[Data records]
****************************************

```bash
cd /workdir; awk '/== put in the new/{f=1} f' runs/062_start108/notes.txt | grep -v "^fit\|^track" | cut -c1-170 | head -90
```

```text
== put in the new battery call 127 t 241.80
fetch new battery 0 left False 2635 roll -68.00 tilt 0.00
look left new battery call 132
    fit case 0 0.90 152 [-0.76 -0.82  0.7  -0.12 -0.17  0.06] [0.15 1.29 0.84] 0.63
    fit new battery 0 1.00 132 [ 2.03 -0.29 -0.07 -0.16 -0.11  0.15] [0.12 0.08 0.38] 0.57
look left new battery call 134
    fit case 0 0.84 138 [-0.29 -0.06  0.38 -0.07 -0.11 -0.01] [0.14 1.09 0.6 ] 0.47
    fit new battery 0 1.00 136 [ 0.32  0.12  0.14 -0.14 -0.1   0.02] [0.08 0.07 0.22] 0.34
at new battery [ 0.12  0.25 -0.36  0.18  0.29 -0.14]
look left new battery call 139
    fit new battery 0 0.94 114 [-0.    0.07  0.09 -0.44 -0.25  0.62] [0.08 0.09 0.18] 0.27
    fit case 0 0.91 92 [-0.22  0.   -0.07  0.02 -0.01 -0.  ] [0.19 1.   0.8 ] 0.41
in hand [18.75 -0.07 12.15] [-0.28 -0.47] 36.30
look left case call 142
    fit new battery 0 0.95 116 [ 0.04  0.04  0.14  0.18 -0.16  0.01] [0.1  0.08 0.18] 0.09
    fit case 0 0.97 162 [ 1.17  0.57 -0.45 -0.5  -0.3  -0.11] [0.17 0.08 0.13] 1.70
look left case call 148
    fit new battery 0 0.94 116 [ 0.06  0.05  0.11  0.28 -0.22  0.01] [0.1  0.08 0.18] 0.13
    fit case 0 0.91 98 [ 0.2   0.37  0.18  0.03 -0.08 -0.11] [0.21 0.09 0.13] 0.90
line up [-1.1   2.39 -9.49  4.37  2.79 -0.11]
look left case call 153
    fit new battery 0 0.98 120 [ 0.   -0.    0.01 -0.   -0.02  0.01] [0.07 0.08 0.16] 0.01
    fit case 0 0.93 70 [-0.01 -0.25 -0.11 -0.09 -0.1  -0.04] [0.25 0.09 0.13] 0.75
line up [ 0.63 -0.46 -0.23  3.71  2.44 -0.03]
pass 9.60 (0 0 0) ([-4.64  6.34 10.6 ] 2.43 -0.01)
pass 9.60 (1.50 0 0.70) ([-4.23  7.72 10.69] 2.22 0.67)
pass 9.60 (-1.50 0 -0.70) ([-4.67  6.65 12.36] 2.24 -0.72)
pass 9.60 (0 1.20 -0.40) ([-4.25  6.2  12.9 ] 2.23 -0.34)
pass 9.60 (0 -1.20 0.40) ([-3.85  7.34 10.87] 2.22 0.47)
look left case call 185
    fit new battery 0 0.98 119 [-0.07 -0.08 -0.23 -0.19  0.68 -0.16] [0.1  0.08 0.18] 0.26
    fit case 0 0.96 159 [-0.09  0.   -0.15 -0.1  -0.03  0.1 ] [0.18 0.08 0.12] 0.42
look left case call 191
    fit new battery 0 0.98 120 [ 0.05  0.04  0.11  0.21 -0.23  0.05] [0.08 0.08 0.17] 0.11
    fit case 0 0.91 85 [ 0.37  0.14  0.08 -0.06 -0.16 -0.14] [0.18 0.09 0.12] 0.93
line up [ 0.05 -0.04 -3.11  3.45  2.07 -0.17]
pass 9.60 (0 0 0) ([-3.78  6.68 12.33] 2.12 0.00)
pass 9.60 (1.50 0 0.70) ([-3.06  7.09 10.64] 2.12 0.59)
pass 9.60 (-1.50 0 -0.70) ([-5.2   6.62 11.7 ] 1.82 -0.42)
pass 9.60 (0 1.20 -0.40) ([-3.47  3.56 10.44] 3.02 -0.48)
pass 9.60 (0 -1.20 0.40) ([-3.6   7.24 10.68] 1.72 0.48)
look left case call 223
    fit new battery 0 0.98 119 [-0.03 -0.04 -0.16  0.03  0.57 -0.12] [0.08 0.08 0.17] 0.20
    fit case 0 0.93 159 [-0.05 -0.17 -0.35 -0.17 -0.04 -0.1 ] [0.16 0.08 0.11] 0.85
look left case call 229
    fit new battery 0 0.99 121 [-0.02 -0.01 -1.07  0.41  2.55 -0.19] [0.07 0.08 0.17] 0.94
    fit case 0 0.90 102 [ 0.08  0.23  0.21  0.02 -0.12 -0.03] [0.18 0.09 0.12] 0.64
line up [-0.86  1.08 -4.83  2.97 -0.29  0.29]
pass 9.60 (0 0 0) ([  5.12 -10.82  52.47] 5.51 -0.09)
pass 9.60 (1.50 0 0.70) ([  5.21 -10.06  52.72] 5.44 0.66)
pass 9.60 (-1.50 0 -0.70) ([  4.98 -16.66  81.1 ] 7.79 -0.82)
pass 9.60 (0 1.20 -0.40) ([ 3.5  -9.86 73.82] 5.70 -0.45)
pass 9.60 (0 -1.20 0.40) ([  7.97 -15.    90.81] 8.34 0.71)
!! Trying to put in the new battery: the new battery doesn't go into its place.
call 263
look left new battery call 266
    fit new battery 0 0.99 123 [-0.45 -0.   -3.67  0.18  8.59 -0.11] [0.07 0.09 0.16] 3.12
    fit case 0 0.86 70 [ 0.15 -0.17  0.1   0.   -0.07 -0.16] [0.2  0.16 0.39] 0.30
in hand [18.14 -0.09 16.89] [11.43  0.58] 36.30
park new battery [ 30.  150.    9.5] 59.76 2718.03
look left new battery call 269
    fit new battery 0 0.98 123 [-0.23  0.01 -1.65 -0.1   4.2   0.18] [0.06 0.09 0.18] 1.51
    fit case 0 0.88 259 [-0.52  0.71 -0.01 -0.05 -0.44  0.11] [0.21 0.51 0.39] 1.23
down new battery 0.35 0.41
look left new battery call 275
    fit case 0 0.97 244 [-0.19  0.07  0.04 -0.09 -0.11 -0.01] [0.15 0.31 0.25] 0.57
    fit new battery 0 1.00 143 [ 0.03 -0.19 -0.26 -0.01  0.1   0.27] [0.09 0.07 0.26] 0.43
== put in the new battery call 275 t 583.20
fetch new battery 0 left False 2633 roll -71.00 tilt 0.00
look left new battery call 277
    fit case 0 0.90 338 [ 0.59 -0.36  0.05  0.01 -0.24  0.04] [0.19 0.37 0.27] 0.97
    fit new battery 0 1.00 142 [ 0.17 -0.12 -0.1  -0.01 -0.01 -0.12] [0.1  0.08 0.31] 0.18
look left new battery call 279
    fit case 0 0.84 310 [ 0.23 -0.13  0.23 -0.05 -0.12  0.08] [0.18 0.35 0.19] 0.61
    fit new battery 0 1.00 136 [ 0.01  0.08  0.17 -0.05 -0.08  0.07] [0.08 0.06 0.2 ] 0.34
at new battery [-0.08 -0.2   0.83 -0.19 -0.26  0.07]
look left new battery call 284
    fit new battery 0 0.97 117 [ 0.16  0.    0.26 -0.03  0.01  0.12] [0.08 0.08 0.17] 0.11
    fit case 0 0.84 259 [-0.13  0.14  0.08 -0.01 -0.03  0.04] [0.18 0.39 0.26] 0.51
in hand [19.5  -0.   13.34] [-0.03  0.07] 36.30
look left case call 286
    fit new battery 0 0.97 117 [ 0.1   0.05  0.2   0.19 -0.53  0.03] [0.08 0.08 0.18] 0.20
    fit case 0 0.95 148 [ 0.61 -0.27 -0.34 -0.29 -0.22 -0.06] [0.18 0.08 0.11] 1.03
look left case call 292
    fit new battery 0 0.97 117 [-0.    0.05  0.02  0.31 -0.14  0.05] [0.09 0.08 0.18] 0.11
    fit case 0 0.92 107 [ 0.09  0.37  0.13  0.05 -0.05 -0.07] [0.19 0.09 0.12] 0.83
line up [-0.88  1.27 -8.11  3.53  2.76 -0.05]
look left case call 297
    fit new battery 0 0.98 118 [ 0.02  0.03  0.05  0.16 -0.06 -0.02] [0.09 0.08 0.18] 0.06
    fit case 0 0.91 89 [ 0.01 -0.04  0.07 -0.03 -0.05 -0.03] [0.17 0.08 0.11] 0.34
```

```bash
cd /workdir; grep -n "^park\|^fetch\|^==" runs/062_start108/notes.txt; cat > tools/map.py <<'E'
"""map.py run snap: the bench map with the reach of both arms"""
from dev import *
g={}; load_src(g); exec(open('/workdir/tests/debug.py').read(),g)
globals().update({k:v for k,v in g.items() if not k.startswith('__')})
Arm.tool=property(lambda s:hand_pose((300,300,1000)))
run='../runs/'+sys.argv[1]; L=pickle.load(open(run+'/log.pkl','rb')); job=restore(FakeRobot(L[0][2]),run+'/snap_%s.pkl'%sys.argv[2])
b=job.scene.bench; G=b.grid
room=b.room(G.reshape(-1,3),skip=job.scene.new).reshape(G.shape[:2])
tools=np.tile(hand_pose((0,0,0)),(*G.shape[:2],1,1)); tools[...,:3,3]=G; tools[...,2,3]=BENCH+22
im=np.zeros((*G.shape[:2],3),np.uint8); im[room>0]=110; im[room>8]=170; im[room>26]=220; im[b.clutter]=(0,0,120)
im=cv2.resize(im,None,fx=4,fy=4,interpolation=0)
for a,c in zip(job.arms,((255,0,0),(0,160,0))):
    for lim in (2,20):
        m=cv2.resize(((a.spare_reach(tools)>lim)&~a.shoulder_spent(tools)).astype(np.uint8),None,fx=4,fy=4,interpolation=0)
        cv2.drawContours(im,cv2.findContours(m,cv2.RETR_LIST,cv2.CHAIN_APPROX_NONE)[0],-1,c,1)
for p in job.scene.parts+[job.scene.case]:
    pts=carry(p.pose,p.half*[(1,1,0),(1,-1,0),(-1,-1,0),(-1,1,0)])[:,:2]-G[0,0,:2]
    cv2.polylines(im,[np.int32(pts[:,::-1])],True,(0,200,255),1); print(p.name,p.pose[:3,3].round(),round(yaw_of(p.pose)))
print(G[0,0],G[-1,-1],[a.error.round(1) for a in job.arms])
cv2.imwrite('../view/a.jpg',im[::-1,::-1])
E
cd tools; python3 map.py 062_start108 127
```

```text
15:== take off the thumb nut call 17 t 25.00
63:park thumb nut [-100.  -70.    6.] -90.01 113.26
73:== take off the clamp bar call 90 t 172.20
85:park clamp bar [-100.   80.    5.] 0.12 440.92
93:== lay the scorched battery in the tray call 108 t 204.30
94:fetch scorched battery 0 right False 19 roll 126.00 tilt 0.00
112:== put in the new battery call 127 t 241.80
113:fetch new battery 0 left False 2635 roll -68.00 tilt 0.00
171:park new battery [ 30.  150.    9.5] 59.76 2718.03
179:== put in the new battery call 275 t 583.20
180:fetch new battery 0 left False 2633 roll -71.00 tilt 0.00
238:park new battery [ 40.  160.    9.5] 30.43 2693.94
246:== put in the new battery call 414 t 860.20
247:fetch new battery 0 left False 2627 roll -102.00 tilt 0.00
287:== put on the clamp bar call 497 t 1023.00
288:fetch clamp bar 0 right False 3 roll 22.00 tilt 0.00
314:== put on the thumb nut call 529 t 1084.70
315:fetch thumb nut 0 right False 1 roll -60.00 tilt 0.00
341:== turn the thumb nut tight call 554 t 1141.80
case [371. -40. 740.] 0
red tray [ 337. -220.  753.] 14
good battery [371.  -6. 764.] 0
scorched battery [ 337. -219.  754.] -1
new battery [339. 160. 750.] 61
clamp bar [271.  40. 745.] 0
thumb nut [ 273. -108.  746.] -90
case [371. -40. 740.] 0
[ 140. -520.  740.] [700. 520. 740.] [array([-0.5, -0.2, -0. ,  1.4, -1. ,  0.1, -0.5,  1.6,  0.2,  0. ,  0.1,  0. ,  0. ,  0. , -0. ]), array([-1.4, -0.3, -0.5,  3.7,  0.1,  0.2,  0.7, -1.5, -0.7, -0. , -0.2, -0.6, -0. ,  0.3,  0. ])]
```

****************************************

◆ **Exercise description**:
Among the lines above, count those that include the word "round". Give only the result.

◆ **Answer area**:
2